Tom Rand (born 1967) is a Canadian venture capitalist and author. He founded the clean-tech advisor at MaRS Discovery District in Toronto and is Co-Founder and Managing Partner at the privately backed ArcTern Ventures. He also sits on the boards of a number of clean-energy companies and organizations, including Environmental Defence Canada.

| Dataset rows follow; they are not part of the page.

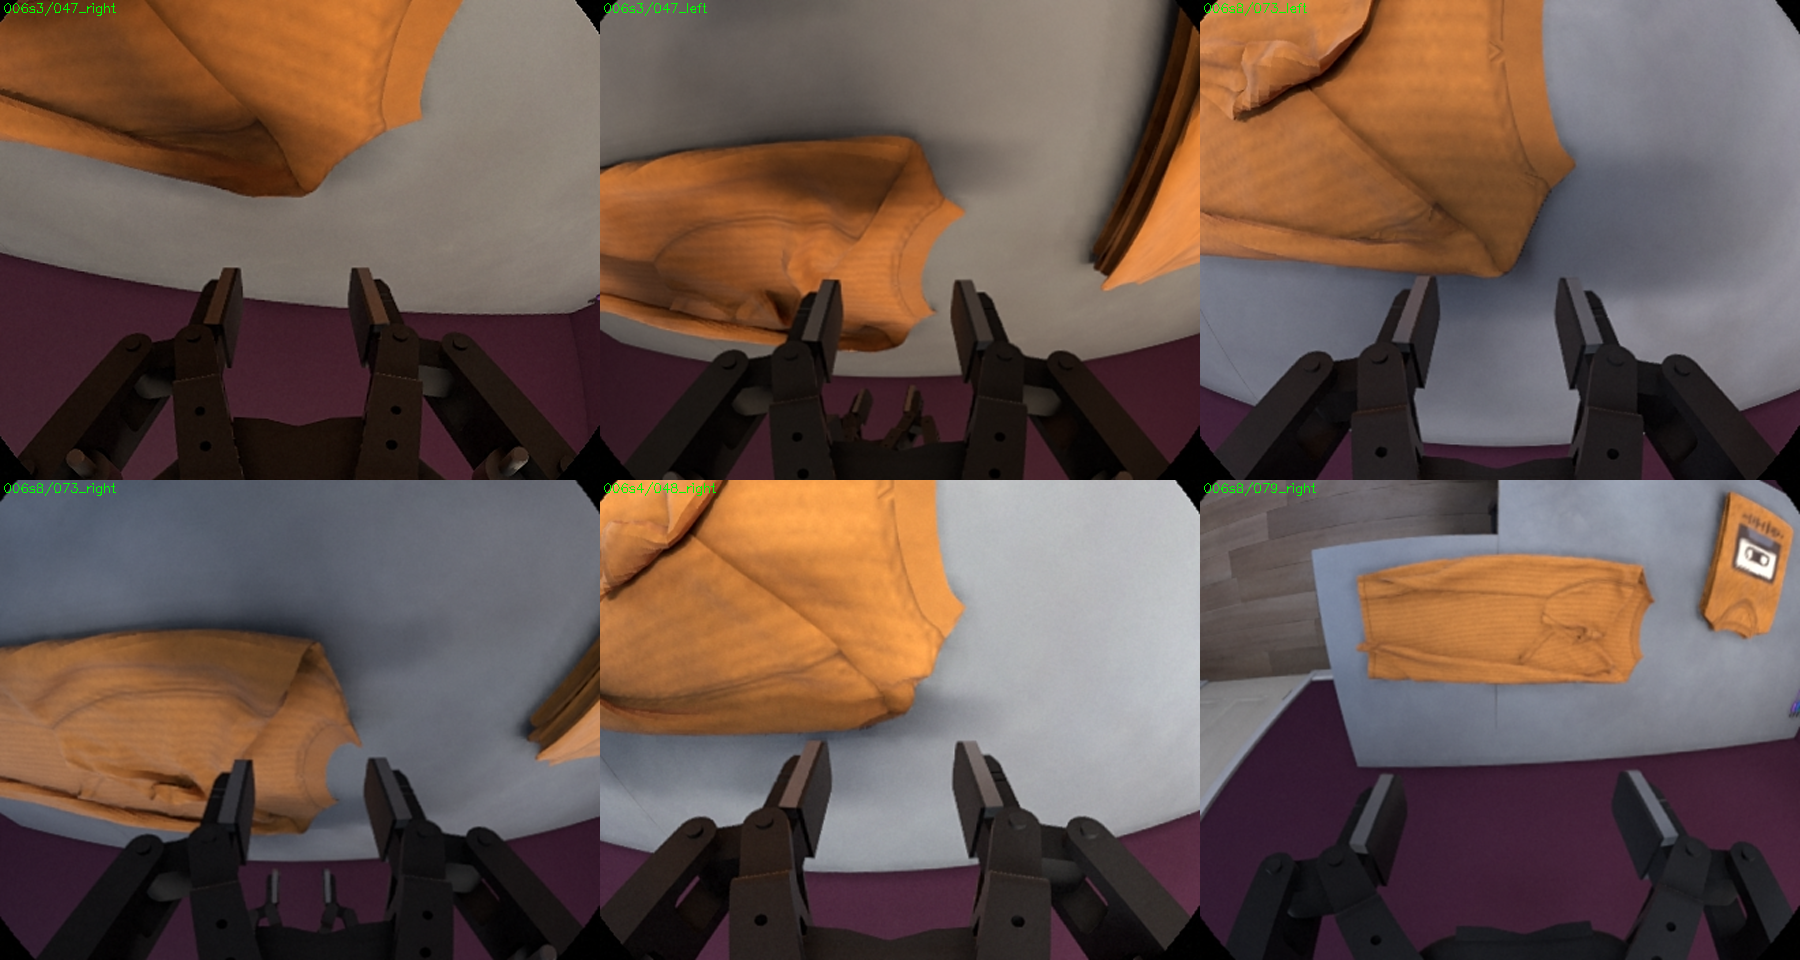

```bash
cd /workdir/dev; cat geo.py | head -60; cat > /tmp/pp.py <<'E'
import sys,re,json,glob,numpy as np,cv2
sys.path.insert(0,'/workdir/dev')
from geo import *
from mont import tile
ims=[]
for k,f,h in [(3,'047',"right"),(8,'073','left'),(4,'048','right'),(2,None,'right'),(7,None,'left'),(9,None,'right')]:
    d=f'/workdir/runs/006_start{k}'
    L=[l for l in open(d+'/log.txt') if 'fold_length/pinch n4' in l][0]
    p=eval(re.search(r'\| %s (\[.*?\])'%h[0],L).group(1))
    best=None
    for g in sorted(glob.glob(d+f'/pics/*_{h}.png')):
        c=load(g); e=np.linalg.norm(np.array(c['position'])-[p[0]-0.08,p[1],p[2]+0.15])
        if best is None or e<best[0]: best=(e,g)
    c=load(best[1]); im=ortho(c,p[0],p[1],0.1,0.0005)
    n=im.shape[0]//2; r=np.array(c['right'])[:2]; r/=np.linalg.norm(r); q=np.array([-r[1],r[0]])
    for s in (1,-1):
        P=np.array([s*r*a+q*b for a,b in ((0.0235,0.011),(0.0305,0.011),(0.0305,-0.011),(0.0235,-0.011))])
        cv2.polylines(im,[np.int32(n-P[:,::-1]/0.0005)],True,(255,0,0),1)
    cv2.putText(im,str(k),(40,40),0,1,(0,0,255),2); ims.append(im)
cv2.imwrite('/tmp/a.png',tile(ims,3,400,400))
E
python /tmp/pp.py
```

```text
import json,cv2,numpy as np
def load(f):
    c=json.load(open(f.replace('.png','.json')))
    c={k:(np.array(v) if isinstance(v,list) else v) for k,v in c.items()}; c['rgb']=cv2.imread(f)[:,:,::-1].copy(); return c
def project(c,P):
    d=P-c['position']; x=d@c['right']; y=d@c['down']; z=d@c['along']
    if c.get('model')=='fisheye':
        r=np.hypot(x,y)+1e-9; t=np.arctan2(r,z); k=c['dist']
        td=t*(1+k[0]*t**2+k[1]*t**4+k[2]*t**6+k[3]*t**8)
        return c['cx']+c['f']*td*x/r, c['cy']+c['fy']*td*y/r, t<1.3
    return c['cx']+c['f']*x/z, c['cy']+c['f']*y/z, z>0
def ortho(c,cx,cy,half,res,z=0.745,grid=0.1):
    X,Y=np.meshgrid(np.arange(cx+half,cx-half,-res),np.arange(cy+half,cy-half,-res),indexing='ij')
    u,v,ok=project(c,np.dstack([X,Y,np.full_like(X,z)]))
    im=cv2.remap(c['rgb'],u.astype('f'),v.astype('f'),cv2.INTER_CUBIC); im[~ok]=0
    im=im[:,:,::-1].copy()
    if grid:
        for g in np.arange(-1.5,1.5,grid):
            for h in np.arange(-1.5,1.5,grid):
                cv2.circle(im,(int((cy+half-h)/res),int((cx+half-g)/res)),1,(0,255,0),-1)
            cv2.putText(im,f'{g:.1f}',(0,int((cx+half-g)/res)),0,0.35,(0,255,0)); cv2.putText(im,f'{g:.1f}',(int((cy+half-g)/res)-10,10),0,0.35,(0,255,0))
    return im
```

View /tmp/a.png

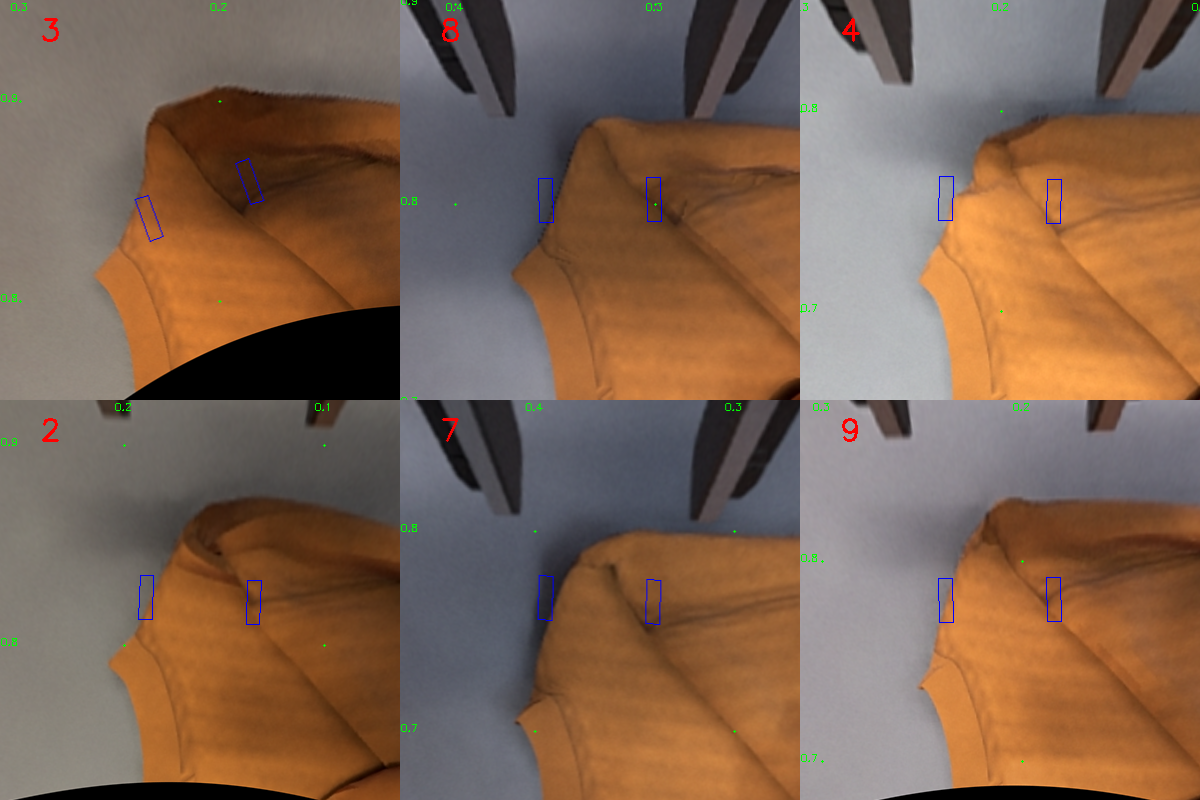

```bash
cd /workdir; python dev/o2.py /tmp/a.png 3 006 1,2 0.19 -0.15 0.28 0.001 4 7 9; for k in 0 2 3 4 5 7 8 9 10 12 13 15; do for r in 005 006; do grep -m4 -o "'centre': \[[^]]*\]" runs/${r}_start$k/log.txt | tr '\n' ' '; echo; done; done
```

Rand is a part-owner of Planet Traveler, a hostel in Toronto, named North America's greenest hotel. He is also known for his advocacy for the "green bonds" policy.

==Education==
Rand holds a bachelor's degree in electrical engineering from the University of Waterloo, a master's degree in philosophy of science from the University of London/London School of Economics, and a master's degree and Ph.D. in philosophy from the University of Toronto.

==Career==
In 2005, Rand started the VCi Green Funds, with capital from the sale of the Voice Courier group of companies, to provide angel and venture capital to companies developing emission-reduction technologies. He is currently the company's director. In 2009, he became the clean-tech practice lead at MaRS Discovery District, where he remains a senior advisor. He is also a managing partner of ArcTern Ventures, a fund that provides early-stage risk capital to the most promising MaRS clean-tech companies, and he sits on the boards of Morgan Solar, Hydrostor, Polar Sapphire, Woodland Biofuels, MMB Research, Environmental Defence Canada, and Cape Farewell. In 2018 ArcTern launched its Fund II, backed by OMERS and Equinor (formerly Statoil).

In 2007, Rand and his business partner Anthony Aarts began renovations on an abandoned building in Toronto, which in January 2011 became the Planet Traveler hotel. The building was retrofitted to use geothermal and solar thermal electricity, LED lighting, and drain-water heat recovery. Planet Traveler was the first building in Toronto to arrange for geothermal piping to be laid under city-owned property.

In 2008, as an Action Canada fellow, Rand led the "green bonds" policy team. While the policy has not been implemented in Canada, it has been incorporated into the platforms of Canada's Liberal Party and British Columbia's New Democratic Party.

Rand has appeared on Canadian TV shows and is a frequent public speaker on the science, politics, and economics of climate change, as well as clean technology, venture capital, and innovation. He is a regular contributor on The Exchange with Amanda Lang.

==Writing==
Rand has written three books: Kick The Fossil Fuel Habit: 10 Clean Technologies to Save Our World', Waking the Frog: Solutions for our Climate Change Paralysis and (upcoming March 2020) The Case for Climate Capitalism: Economic Solutions for a Planet in Crisis. Kick the Fossil Fuel Habit won the White Pine Award for nonfiction in 2012. Waking the Frog was a top 10 best-seller (nonfiction) in Canada in 2014. Rand is also the author of a number of op-eds in the Canadian Business Journal, the Toronto Star, and The Globe and Mail. He argues that climate disruption is a major threat to sustained economic well-being and global food security.

==Awards==
On June 12, 2013, Rand received Earth Day Canada's Outstanding Commitment to the Environment Award. The organization's president, Jed Goldberg, said at the time, "Tom's work in promoting solutions to address climate change is legendary. He has facilitated the investment of tens of millions of dollars to those who have designed innovative technologies and processes that address the planet's most pressing environmental challenges, and he has built a most impressive example of energy efficiency in his Planet Traveler hostel."